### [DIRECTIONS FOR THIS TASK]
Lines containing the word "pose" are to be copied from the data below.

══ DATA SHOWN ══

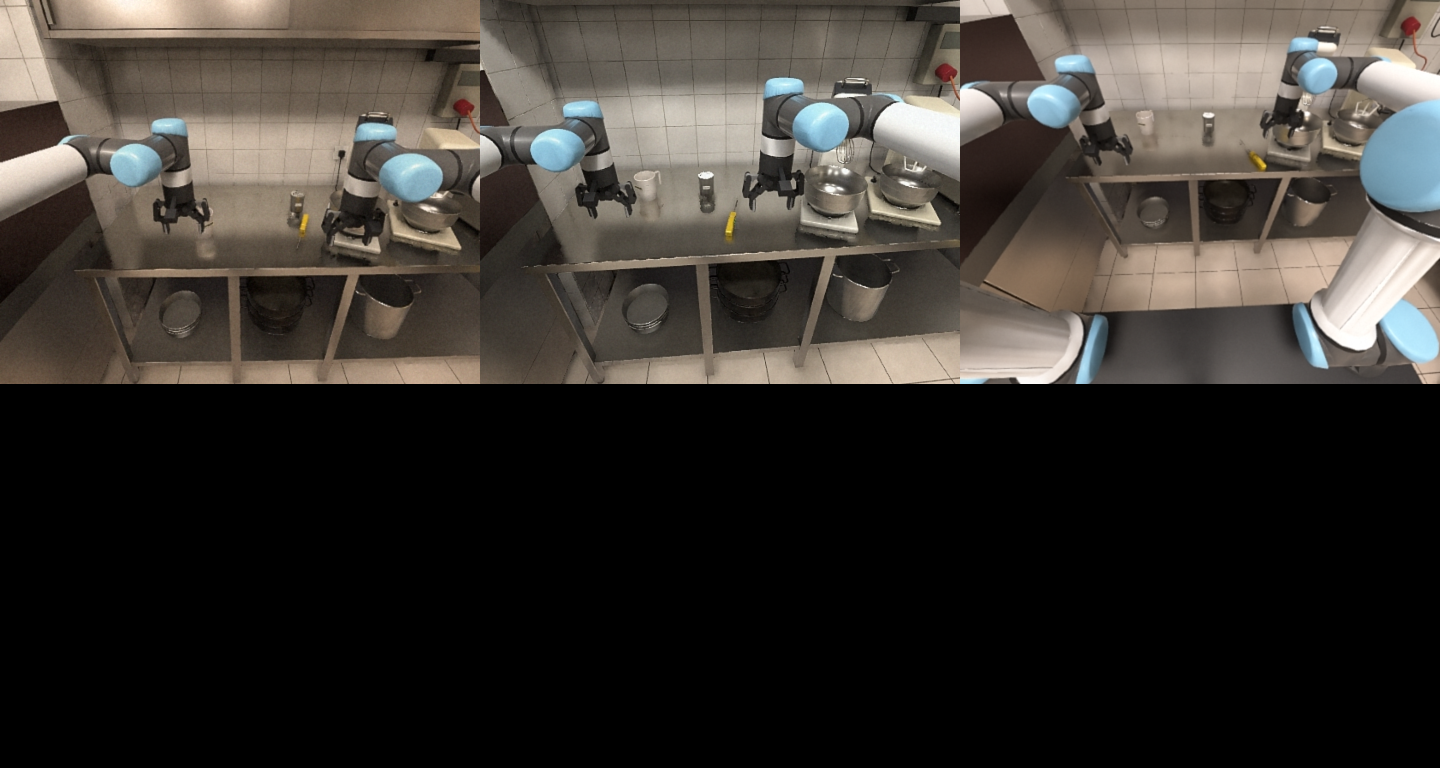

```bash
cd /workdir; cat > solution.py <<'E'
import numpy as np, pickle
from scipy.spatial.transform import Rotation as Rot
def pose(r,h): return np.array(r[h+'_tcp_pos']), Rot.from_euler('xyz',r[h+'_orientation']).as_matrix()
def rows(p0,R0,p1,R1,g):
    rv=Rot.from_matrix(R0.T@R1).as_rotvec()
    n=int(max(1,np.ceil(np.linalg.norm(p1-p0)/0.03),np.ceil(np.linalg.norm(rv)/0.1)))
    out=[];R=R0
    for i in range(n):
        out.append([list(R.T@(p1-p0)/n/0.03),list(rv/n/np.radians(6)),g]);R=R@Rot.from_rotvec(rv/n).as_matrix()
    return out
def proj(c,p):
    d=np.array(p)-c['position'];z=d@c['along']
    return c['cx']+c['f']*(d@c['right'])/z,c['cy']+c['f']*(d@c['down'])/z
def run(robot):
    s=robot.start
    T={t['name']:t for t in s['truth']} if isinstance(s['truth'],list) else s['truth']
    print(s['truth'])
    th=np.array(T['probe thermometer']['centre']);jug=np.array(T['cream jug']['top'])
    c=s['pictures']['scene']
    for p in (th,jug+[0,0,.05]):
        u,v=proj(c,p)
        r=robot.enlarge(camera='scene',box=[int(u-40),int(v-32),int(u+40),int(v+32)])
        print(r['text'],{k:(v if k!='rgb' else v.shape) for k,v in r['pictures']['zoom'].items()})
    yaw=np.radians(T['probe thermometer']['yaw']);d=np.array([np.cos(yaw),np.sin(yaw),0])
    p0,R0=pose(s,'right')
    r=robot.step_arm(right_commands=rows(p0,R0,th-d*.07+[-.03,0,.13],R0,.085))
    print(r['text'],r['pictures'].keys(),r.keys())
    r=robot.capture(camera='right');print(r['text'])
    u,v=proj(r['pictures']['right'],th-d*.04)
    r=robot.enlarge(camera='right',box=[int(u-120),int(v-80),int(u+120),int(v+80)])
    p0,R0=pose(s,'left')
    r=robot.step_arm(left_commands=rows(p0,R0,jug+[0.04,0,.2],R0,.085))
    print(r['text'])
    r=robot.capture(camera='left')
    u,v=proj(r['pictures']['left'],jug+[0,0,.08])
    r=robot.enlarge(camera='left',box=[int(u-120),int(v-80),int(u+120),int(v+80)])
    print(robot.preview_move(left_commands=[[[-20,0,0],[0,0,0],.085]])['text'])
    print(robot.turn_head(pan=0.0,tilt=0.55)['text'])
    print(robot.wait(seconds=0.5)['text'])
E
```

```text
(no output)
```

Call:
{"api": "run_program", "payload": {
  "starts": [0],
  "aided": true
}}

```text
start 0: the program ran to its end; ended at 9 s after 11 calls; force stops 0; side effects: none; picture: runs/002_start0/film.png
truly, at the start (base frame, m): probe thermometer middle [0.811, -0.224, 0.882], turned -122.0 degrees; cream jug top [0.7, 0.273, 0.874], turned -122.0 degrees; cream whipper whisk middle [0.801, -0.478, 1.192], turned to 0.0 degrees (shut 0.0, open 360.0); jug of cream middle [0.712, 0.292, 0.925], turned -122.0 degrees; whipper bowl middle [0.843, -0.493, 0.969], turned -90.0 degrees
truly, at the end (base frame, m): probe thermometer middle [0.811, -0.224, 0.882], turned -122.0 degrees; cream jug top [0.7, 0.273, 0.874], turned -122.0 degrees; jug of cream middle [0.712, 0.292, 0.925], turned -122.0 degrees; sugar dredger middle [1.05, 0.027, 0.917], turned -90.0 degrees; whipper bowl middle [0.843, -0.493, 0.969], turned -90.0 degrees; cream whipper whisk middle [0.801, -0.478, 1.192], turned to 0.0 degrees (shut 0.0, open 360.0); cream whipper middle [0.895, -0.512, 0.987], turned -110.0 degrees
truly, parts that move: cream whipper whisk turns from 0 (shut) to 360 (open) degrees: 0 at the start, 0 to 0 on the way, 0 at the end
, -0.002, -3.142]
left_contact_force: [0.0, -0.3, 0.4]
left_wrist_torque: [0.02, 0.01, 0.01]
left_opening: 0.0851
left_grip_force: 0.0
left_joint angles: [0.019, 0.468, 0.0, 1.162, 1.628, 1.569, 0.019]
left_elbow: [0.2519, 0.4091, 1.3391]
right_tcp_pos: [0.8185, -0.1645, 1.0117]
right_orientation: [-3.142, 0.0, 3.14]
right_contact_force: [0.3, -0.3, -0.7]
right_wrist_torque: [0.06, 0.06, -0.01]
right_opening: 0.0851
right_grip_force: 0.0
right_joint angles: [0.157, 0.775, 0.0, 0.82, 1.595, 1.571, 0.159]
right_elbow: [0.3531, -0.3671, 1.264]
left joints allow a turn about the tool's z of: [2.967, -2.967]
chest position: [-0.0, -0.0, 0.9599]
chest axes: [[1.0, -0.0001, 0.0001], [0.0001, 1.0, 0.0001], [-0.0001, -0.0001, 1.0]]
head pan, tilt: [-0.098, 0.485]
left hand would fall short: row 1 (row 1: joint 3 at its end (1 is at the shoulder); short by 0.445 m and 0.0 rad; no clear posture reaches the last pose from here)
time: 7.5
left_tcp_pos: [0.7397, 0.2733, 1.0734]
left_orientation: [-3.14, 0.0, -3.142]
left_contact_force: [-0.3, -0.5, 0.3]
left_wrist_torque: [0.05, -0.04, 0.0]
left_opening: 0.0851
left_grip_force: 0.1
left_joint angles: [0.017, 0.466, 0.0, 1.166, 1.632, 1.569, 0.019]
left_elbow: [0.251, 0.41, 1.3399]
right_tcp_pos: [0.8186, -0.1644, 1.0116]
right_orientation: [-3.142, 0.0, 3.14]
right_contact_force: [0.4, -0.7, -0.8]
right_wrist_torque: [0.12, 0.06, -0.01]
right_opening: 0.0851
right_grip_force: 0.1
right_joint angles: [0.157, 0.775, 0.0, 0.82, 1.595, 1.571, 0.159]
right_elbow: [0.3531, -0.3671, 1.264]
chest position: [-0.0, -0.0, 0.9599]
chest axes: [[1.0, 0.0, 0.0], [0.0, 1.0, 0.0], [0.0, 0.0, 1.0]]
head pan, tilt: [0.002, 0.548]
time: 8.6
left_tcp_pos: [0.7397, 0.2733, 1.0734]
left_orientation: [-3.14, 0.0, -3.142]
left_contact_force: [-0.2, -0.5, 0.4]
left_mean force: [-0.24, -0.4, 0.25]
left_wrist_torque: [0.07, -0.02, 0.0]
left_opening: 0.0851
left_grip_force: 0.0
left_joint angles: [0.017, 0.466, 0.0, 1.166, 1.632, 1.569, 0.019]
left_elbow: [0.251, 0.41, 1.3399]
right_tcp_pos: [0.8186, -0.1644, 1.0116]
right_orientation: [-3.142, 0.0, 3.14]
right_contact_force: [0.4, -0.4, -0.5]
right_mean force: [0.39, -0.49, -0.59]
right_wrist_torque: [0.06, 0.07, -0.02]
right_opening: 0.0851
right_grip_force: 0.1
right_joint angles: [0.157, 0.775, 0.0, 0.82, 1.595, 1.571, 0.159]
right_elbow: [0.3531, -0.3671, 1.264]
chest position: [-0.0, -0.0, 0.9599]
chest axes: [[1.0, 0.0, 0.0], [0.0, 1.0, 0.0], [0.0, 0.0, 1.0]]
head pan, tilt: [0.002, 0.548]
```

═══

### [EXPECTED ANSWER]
def pose(r,h): return np.array(r[h+'_tcp_pos']), Rot.from_euler('xyz',r[h+'_orientation']).as_matrix()
    p0,R0=pose(s,'right')
    p0,R0=pose(s,'left')
left hand would fall short: row 1 (row 1: joint 3 at its end (1 is at the shoulder); short by 0.445 m and 0.0 rad; no clear posture reaches the last pose from here)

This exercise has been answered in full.